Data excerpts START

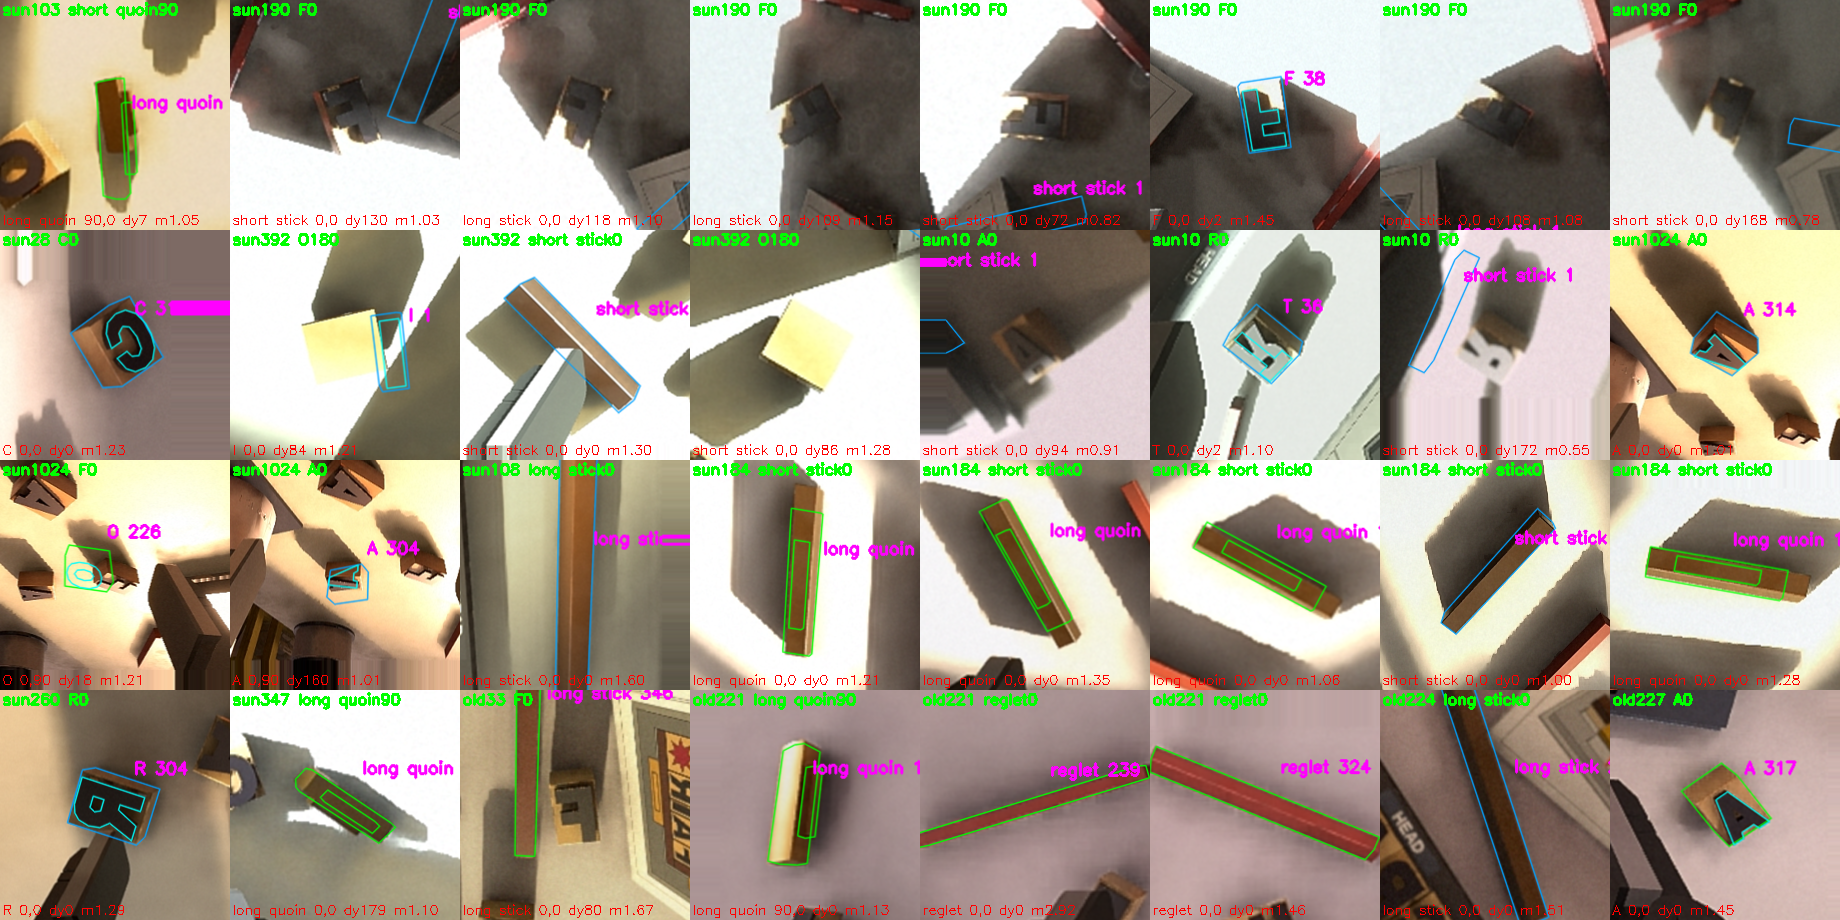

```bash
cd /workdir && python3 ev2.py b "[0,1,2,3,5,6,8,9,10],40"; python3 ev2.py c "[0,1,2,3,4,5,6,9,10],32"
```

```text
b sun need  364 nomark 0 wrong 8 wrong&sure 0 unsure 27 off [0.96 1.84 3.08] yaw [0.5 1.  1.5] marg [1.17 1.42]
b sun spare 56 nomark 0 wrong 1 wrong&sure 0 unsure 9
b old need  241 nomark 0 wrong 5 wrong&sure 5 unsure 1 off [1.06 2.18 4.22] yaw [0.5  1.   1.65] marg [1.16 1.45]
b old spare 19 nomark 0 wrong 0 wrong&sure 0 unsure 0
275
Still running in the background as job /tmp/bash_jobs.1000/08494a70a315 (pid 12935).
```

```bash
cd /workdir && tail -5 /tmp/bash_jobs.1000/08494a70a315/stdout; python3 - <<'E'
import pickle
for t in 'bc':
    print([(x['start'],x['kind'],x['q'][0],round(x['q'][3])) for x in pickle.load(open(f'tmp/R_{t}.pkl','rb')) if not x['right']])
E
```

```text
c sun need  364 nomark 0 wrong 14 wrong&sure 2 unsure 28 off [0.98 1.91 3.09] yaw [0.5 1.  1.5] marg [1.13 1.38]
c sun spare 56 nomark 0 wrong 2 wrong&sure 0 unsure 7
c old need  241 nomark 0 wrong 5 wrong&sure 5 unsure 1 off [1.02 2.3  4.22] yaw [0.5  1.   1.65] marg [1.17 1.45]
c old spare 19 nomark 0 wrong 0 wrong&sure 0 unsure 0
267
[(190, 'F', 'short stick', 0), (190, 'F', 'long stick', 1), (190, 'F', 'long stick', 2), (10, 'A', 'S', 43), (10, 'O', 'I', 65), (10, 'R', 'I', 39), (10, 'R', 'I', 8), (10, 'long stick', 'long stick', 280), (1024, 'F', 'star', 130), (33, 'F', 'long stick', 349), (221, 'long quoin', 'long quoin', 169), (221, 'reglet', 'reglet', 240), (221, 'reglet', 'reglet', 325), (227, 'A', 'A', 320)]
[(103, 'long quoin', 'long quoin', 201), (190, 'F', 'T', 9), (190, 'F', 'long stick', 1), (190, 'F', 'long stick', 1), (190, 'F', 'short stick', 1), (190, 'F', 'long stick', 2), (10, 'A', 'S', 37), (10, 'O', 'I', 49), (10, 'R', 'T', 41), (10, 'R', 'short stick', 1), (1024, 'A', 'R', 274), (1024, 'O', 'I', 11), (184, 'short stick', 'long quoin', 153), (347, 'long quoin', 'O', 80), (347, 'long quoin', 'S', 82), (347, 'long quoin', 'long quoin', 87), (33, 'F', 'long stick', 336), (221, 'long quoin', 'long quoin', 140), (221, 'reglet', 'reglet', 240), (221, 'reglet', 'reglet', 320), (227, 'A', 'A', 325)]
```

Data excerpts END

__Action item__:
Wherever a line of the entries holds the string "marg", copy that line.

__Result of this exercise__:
b sun need  364 nomark 0 wrong 8 wrong&sure 0 unsure 27 off [0.96 1.84 3.08] yaw [0.5 1.  1.5] marg [1.17 1.42]
b old need  241 nomark 0 wrong 5 wrong&sure 5 unsure 1 off [1.06 2.18 4.22] yaw [0.5  1.   1.65] marg [1.16 1.45]
c sun need  364 nomark 0 wrong 14 wrong&sure 2 unsure 28 off [0.98 1.91 3.09] yaw [0.5 1.  1.5] marg [1.13 1.38]
c old need  241 nomark 0 wrong 5 wrong&sure 5 unsure 1 off [1.02 2.3  4.22] yaw [0.5  1.   1.65] marg [1.17 1.45]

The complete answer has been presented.